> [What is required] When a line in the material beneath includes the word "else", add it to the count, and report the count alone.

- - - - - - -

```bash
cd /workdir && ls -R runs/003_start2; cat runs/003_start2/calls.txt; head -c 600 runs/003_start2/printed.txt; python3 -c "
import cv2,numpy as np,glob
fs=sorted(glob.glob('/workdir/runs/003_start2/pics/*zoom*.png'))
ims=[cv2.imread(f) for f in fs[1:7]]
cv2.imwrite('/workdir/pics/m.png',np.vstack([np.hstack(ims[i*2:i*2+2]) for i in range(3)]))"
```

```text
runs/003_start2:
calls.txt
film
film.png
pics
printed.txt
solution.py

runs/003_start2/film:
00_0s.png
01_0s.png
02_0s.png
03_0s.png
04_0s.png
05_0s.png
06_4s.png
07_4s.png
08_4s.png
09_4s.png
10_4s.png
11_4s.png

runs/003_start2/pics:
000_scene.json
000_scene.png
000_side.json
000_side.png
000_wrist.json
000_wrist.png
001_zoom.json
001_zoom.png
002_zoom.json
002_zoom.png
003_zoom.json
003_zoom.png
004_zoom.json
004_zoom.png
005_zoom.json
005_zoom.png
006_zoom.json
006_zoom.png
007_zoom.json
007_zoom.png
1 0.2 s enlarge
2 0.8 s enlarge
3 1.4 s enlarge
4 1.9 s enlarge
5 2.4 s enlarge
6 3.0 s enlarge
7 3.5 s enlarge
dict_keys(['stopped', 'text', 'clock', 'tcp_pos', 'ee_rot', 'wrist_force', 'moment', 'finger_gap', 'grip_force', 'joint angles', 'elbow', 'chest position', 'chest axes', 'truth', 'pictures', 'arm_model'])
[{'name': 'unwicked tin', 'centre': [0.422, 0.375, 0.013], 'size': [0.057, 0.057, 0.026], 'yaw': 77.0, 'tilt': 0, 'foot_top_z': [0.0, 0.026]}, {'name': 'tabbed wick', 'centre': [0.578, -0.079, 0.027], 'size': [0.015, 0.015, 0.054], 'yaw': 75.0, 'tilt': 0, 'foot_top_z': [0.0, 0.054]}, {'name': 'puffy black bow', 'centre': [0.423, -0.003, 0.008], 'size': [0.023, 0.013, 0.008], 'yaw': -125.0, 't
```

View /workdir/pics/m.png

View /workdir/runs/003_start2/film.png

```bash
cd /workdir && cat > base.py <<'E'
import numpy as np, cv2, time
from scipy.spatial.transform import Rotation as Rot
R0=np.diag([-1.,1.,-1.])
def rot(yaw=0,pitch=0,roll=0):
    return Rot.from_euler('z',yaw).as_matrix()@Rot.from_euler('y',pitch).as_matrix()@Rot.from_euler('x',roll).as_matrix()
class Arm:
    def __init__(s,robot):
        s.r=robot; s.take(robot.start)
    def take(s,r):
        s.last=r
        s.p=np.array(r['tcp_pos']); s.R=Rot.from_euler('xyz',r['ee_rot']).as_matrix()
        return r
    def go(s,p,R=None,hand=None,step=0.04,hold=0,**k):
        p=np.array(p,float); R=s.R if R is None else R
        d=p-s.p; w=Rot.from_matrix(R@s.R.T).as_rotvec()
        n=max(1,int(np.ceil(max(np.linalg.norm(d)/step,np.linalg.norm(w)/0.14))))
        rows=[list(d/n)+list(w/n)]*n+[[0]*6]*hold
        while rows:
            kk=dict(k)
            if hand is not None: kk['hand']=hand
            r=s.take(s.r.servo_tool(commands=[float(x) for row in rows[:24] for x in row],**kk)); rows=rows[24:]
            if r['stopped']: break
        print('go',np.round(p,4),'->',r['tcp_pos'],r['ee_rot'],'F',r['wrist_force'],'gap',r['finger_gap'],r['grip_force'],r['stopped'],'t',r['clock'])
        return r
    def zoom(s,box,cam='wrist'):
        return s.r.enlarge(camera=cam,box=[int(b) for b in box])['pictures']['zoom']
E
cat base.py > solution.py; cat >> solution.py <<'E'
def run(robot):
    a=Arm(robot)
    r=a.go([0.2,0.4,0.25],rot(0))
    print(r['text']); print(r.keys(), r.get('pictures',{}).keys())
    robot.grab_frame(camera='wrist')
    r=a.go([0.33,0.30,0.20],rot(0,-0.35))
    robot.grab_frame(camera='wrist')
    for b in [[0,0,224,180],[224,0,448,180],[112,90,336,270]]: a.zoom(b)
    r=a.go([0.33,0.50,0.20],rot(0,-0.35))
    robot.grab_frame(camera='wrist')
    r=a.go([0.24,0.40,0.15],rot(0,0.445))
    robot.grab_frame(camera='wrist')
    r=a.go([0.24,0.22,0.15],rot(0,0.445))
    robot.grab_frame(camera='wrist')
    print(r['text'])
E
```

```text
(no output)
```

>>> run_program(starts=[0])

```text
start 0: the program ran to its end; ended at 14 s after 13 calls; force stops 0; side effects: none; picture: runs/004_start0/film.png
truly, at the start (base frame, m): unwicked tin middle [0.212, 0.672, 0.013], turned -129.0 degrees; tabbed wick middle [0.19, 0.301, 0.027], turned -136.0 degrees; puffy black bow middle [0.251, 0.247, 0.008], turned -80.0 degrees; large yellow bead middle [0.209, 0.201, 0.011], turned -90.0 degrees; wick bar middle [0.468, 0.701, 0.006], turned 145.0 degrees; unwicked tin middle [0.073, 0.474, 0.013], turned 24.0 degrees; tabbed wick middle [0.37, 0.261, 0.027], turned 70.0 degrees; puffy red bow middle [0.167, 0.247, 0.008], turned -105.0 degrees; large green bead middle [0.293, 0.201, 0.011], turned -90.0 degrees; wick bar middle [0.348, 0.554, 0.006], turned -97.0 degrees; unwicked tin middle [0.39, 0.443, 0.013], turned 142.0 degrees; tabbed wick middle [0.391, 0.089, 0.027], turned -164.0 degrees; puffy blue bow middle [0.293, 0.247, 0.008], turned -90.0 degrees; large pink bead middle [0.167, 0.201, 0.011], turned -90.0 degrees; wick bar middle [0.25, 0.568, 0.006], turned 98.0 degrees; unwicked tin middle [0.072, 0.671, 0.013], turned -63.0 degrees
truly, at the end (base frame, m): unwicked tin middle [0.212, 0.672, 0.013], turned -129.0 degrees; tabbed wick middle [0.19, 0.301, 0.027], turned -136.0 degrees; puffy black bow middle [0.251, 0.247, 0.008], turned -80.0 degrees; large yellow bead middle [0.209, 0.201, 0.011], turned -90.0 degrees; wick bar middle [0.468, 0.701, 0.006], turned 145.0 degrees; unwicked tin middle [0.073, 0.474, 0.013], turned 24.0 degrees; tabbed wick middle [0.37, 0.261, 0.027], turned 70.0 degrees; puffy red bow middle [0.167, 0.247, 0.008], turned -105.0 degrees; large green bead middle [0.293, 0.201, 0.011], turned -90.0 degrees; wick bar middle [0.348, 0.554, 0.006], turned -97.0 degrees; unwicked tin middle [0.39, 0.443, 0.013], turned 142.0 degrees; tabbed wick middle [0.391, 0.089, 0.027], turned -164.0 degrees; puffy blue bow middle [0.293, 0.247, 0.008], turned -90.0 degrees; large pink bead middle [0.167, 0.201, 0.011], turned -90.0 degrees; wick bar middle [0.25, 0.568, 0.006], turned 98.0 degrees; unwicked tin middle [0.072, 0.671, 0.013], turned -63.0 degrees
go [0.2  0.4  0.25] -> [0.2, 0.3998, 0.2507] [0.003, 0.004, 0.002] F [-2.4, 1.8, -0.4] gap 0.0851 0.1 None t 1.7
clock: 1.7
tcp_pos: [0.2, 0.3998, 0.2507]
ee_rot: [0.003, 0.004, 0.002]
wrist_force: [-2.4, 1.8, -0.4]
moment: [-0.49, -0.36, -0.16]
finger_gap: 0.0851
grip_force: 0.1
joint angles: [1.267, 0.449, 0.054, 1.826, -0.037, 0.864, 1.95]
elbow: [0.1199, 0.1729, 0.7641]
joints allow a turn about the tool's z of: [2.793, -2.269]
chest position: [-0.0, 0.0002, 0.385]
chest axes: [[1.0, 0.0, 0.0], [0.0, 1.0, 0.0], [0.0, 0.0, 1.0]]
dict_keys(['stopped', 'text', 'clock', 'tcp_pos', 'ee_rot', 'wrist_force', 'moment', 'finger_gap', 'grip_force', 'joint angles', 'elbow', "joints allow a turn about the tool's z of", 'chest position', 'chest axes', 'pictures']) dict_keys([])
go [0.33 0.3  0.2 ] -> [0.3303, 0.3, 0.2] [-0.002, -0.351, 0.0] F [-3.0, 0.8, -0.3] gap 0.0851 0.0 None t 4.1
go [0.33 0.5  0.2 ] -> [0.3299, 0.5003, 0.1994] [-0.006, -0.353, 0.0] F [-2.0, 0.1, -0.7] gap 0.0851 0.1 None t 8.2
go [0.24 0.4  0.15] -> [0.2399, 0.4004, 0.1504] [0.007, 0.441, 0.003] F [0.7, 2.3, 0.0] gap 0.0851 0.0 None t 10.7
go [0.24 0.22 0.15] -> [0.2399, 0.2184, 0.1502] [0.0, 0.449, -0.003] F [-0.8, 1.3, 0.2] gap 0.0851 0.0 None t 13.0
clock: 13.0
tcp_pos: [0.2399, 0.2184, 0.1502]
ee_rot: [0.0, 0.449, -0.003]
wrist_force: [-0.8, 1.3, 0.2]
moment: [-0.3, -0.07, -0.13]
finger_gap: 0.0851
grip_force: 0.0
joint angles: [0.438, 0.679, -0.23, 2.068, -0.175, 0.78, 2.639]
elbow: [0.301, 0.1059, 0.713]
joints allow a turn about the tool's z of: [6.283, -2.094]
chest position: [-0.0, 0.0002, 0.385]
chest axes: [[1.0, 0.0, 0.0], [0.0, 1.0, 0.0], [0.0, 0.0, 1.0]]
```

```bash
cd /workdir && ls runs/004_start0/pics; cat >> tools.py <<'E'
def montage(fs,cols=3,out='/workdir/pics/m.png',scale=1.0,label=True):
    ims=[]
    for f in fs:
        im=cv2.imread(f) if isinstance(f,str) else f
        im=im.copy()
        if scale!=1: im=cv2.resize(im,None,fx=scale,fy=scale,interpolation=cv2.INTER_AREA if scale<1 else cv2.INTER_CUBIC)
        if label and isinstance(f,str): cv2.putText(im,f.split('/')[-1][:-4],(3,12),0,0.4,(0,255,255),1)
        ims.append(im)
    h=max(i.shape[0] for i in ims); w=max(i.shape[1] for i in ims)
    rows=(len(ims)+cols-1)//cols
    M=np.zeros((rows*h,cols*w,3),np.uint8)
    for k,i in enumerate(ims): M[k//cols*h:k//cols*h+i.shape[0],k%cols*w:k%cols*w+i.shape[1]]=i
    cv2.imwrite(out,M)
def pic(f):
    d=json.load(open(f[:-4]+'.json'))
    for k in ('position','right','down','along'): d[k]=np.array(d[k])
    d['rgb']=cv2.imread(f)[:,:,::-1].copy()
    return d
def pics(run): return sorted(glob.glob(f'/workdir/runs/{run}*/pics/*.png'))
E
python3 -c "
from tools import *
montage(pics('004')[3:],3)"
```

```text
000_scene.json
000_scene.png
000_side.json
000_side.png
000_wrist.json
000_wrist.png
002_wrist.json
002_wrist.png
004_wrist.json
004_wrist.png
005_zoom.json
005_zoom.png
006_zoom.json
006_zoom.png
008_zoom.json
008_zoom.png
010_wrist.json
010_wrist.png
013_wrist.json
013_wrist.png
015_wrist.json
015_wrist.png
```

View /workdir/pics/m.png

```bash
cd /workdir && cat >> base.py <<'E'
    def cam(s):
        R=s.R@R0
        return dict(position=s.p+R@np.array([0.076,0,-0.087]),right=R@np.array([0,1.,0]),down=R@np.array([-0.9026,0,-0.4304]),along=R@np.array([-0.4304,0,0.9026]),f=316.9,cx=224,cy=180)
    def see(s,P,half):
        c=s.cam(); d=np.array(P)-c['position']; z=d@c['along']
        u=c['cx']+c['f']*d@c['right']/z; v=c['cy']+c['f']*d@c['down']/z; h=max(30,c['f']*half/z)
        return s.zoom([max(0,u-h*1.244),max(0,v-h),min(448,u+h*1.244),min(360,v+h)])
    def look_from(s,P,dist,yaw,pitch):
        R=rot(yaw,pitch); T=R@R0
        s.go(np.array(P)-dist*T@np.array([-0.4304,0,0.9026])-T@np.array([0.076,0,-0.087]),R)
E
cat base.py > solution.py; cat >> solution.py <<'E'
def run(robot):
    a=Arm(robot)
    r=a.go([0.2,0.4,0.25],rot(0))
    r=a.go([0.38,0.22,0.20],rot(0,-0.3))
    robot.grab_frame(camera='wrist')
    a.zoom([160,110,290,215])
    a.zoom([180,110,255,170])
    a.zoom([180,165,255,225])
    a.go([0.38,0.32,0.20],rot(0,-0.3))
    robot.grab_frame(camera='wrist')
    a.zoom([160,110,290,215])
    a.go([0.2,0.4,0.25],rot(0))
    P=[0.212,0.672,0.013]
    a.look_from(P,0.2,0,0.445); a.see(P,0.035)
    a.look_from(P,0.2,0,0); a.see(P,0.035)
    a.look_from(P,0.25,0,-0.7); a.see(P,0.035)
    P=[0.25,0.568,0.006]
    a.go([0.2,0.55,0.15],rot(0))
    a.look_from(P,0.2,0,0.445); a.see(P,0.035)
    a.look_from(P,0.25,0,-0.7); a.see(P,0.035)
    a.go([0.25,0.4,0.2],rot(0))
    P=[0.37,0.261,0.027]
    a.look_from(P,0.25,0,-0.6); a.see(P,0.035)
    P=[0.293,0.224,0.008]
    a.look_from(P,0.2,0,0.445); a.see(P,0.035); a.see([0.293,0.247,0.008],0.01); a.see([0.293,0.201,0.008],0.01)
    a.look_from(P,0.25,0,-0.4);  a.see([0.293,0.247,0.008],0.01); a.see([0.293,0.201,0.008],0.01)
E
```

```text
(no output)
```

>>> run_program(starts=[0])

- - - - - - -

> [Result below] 3